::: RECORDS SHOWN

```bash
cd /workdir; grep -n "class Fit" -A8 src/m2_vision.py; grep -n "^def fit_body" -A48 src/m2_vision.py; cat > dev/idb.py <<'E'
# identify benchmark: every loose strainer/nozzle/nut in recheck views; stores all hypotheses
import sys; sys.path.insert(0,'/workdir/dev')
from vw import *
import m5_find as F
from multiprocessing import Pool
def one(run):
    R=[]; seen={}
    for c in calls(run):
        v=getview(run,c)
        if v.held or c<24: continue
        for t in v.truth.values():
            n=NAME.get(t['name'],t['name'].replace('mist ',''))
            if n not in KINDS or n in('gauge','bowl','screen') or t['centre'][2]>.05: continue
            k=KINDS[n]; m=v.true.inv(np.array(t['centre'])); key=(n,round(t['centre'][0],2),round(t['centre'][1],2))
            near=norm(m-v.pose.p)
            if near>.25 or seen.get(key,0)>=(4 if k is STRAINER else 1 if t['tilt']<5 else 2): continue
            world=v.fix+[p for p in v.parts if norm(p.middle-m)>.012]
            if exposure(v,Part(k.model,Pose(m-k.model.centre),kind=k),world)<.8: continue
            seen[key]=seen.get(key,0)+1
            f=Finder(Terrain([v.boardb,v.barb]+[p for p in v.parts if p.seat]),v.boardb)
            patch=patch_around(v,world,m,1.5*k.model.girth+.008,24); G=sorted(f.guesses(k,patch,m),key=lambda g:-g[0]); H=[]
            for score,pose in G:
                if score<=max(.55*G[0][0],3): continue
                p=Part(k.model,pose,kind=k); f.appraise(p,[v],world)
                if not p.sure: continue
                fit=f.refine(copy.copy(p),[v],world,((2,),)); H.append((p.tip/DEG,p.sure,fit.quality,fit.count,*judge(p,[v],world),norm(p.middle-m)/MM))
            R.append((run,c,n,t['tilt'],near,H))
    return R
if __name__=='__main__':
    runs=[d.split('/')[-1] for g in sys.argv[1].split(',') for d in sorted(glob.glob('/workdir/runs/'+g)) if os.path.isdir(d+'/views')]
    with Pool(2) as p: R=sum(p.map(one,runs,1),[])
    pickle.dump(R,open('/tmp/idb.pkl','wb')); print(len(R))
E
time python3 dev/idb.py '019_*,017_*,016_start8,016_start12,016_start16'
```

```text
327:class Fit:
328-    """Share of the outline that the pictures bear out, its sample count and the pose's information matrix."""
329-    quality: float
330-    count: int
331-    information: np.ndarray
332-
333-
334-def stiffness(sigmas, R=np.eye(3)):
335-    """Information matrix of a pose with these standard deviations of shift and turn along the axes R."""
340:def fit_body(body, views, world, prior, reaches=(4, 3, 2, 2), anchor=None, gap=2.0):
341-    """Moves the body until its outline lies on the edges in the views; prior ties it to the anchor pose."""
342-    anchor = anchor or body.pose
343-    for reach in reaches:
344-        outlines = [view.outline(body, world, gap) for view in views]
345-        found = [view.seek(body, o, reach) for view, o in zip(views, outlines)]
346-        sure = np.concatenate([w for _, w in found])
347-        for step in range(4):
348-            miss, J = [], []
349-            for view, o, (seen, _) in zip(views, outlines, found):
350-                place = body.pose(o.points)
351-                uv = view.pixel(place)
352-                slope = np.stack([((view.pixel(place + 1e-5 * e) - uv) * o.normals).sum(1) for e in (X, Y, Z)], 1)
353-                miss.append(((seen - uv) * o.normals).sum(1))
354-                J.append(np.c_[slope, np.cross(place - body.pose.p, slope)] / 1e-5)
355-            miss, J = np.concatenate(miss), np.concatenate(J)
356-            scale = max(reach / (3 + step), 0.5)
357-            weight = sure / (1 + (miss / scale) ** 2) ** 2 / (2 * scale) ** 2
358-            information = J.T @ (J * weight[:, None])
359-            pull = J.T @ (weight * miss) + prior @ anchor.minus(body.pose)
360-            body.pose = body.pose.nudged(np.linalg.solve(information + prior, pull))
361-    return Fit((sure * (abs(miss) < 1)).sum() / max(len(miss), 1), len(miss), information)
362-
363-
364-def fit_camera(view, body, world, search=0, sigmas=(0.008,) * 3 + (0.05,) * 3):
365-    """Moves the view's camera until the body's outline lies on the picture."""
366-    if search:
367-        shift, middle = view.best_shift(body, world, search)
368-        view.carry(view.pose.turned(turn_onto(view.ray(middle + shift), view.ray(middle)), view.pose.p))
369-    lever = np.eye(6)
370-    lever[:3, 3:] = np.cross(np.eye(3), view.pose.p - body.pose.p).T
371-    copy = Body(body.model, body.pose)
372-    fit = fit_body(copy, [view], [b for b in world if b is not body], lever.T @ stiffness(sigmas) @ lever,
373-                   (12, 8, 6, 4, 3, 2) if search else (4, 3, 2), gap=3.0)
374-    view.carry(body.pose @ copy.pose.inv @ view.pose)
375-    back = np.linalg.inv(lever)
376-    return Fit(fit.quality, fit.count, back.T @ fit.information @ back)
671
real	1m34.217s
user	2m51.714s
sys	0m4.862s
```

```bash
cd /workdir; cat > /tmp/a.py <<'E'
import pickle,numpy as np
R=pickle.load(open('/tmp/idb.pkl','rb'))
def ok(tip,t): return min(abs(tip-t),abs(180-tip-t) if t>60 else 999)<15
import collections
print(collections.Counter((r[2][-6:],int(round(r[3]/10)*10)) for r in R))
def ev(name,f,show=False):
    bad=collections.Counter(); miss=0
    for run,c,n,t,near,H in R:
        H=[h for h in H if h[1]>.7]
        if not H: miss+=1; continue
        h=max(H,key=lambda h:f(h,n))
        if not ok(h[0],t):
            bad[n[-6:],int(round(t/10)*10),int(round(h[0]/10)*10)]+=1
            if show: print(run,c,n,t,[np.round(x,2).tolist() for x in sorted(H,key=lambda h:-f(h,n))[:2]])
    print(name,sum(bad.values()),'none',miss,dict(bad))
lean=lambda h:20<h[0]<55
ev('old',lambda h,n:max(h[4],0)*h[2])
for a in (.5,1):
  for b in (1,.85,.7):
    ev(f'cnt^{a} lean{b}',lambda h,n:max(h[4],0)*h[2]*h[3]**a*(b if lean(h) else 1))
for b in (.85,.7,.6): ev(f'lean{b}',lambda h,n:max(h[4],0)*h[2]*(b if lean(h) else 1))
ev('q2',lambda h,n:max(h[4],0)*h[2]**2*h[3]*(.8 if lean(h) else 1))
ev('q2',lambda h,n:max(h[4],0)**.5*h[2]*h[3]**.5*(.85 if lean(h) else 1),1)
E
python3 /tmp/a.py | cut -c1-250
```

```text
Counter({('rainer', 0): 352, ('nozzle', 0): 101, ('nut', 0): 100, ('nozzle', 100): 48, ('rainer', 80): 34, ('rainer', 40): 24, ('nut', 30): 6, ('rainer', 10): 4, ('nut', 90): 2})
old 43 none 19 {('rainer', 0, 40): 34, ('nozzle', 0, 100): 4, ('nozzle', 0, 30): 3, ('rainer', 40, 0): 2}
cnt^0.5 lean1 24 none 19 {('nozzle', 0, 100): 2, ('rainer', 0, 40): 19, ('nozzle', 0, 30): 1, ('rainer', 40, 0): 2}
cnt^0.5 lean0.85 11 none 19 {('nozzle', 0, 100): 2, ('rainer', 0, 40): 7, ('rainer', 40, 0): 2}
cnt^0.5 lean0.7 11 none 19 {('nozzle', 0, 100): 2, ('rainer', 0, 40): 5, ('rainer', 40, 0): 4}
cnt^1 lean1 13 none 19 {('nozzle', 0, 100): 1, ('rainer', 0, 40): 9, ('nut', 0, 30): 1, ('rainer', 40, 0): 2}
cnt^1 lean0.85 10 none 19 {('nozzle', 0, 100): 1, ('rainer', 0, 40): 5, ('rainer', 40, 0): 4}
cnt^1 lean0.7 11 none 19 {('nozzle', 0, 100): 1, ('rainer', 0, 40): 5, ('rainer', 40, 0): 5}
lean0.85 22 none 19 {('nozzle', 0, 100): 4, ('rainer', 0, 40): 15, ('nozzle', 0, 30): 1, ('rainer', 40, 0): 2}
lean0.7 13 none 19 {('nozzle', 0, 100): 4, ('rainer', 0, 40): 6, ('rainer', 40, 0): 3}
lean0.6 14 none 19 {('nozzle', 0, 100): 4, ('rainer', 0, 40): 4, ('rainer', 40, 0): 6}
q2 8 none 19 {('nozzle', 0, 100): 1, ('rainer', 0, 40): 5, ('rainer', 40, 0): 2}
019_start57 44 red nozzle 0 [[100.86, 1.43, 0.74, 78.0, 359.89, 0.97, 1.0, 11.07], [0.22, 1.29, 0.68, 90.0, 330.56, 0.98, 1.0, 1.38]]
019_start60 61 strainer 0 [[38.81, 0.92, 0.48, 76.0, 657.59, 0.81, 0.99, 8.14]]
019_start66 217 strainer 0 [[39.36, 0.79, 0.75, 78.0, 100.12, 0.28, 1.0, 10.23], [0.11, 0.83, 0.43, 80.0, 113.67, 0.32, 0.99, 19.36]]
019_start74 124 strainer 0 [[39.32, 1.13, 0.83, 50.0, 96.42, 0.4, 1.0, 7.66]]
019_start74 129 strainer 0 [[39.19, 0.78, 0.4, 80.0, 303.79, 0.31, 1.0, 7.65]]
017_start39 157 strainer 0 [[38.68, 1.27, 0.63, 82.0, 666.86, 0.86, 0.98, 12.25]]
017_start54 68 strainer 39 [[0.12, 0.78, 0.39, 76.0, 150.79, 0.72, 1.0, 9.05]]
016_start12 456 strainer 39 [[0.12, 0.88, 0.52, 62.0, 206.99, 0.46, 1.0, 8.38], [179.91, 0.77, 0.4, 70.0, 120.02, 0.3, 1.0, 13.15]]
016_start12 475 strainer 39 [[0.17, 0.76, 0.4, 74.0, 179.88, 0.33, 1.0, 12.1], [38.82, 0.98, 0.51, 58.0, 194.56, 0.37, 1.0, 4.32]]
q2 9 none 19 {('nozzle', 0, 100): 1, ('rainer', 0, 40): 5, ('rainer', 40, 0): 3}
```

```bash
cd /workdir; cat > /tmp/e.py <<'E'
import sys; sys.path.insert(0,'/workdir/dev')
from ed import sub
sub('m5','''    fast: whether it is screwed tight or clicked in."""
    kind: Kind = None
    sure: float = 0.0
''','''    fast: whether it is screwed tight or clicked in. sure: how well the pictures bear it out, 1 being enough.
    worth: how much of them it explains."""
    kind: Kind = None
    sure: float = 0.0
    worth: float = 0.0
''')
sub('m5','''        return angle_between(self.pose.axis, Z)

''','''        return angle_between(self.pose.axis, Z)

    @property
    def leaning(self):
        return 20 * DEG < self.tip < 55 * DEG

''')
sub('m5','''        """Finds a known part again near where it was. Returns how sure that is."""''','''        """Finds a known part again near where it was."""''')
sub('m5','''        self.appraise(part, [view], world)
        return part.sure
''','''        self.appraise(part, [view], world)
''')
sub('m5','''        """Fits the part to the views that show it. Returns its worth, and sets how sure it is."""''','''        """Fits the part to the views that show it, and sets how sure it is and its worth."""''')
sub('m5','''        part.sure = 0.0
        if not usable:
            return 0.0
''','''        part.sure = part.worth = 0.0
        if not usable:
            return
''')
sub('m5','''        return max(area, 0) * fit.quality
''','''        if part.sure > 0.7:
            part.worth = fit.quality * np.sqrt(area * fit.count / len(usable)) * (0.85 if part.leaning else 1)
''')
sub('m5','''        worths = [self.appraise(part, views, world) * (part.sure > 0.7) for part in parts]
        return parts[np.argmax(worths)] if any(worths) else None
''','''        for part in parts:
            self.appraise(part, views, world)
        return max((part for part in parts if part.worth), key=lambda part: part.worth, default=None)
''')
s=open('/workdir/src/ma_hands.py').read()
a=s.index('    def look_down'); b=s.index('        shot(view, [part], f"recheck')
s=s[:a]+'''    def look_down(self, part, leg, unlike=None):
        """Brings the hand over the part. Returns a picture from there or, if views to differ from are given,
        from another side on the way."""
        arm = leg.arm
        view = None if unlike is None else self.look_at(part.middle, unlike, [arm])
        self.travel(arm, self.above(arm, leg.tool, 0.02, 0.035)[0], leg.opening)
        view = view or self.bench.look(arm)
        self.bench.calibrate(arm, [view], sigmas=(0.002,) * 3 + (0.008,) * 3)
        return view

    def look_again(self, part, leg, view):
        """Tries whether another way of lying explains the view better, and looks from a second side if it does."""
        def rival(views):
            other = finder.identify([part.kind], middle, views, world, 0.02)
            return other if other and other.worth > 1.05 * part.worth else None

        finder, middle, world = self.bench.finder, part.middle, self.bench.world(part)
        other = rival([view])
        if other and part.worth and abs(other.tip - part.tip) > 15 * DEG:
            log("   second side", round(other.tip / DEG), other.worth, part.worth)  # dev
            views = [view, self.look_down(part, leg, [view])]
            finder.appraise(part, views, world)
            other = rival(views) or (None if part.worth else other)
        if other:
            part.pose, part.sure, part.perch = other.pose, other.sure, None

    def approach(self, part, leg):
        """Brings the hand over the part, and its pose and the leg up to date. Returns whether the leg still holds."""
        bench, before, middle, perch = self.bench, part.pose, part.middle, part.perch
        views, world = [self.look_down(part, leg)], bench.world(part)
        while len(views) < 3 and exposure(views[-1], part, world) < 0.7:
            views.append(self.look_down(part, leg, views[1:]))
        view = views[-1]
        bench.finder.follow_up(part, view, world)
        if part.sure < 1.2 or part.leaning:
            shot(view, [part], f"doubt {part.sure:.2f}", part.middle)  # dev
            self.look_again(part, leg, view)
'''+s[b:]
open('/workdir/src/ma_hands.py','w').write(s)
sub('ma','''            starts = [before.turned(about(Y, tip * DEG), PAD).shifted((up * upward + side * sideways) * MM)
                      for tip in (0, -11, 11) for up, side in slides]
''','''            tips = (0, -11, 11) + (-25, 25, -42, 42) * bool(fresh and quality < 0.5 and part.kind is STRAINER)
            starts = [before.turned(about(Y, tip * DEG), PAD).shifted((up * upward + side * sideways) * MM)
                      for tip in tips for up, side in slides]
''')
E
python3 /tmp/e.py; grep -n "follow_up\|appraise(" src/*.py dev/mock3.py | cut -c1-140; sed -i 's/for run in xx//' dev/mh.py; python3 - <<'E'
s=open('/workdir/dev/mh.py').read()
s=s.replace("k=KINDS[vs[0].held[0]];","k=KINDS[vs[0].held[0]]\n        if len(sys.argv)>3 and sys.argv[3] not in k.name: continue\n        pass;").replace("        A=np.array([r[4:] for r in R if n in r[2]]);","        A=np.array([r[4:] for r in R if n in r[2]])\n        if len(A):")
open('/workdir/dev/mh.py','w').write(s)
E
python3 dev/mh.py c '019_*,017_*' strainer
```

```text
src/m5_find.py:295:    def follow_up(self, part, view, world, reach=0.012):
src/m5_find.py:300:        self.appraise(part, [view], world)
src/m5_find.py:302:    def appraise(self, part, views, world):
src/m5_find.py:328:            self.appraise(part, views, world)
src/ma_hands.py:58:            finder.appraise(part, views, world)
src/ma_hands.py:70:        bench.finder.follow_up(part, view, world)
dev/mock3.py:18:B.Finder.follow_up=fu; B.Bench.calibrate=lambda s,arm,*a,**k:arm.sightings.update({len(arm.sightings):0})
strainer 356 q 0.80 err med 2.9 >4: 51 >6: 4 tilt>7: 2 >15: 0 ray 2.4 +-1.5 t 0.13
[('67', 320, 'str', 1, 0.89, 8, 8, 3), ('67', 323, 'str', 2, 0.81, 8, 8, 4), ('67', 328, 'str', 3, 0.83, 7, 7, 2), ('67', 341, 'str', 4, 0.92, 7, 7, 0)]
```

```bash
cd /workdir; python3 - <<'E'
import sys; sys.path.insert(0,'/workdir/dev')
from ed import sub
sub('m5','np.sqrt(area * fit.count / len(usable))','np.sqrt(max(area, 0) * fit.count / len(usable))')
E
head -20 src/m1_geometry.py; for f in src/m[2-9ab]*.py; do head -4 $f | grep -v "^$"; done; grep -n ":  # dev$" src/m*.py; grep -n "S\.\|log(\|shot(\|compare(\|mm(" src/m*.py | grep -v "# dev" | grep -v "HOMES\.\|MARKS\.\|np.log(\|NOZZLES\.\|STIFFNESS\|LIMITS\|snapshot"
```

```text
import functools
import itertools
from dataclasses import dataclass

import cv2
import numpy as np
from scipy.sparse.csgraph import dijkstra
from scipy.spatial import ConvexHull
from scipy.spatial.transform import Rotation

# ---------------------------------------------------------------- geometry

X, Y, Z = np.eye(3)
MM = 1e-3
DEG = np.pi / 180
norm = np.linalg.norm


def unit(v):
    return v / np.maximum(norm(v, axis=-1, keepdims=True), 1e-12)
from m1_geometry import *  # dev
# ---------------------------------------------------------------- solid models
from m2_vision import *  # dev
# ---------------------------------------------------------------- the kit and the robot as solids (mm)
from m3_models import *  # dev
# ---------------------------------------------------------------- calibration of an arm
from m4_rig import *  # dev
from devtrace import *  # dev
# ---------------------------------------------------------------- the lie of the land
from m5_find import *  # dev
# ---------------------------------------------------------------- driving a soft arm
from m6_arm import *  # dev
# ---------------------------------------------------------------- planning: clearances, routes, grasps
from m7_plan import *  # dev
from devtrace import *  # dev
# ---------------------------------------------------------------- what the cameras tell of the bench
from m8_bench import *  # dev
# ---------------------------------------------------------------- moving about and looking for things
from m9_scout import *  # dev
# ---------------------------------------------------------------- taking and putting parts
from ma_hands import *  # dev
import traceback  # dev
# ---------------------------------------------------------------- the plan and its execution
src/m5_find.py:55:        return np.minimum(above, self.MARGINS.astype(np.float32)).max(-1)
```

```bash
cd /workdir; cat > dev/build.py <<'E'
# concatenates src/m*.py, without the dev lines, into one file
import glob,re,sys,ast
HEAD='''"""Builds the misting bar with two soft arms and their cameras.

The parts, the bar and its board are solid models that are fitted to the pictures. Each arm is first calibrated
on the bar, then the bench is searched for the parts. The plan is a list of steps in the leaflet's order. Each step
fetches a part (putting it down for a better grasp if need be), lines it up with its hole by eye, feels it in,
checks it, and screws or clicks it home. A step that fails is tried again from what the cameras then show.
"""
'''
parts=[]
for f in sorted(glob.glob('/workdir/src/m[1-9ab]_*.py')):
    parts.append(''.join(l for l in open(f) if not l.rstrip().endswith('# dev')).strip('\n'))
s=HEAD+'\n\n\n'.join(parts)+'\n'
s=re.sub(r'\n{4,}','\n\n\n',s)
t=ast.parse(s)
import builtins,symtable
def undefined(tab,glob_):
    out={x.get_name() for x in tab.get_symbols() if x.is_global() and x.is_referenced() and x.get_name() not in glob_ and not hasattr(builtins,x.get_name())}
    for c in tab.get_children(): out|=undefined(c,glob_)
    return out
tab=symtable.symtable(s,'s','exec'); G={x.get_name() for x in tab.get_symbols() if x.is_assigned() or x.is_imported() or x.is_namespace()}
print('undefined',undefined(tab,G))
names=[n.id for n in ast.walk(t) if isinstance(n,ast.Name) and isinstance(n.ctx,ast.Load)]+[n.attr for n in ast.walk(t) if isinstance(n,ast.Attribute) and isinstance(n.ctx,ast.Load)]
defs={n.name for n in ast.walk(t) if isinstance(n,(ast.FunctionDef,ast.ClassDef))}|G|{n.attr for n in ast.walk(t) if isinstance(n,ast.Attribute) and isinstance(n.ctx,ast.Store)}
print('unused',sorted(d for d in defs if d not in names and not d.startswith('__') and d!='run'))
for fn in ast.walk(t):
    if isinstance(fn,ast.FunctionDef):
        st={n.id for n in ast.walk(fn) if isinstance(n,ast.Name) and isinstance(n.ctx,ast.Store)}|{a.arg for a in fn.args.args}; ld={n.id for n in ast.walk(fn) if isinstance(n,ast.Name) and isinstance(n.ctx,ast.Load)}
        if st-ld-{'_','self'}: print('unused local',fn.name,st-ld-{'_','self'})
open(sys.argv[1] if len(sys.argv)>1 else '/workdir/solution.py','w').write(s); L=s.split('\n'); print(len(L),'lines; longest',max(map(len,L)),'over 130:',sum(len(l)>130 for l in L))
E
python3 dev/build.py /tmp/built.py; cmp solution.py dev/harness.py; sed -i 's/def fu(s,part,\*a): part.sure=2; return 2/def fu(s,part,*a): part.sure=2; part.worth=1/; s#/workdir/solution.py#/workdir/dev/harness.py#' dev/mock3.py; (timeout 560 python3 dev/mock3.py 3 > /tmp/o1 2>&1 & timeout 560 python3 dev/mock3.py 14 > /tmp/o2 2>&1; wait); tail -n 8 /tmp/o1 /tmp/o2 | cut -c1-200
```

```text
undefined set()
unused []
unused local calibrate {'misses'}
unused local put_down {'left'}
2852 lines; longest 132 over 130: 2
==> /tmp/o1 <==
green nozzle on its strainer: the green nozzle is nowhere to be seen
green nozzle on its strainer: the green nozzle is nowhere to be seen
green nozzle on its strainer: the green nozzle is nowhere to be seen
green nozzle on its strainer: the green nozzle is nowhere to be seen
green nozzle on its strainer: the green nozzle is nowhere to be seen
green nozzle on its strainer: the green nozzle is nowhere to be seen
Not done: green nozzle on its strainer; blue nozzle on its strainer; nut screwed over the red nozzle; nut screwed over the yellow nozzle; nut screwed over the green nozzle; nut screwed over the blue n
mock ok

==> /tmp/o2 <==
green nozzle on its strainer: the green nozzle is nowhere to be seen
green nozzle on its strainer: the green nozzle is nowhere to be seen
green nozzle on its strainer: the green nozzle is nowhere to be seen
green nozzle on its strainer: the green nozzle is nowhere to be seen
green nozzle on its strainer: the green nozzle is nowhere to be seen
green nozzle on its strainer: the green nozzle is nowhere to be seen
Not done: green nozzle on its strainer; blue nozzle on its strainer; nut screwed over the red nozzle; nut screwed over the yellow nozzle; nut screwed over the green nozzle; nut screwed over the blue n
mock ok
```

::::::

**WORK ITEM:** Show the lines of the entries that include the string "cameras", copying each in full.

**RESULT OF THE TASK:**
# ---------------------------------------------------------------- what the cameras tell of the bench
HEAD='''"""Builds the misting bar with two soft arms and their cameras.
checks it, and screws or clicks it home. A step that fails is tried again from what the cameras then show.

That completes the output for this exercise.